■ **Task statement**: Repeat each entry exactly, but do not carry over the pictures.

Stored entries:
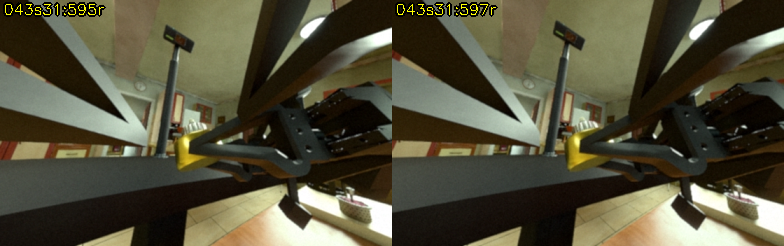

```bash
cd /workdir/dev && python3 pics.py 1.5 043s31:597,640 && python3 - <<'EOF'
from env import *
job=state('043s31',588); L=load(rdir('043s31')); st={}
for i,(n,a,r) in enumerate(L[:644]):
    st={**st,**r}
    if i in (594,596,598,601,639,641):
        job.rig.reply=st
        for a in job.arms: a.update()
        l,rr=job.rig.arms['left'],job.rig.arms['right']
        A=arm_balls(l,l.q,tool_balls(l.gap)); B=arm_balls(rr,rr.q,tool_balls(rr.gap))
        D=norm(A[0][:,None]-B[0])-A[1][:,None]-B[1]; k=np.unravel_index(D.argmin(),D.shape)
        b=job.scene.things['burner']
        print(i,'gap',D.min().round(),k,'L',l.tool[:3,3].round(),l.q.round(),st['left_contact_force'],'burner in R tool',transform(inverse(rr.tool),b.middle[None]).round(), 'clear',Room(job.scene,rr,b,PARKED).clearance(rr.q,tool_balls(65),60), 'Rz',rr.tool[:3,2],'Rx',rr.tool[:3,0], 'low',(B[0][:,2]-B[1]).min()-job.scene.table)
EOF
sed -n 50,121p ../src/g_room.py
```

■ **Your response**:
```bash
cd /workdir/dev && python3 pics.py 1.5 043s31:597,640 && python3 - <<'EOF'
from env import *
job=state('043s31',588); L=load(rdir('043s31')); st={}
for i,(n,a,r) in enumerate(L[:644]):
    st={**st,**r}
    if i in (594,596,598,601,639,641):
        job.rig.reply=st
        for a in job.arms: a.update()
        l,rr=job.rig.arms['left'],job.rig.arms['right']
        A=arm_balls(l,l.q,tool_balls(l.gap)); B=arm_balls(rr,rr.q,tool_balls(rr.gap))
        D=norm(A[0][:,None]-B[0])-A[1][:,None]-B[1]; k=np.unravel_index(D.argmin(),D.shape)
        b=job.scene.things['burner']
        print(i,'gap',D.min().round(),k,'L',l.tool[:3,3].round(),l.q.round(),st['left_contact_force'],'burner in R tool',transform(inverse(rr.tool),b.middle[None]).round(), 'clear',Room(job.scene,rr,b,PARKED).clearance(rr.q,tool_balls(65),60), 'Rz',rr.tool[:3,2],'Rx',rr.tool[:3,0], 'low',(B[0][:,2]-B[1]).min()-job.scene.table)
EOF
sed -n 50,121p ../src/g_room.py
```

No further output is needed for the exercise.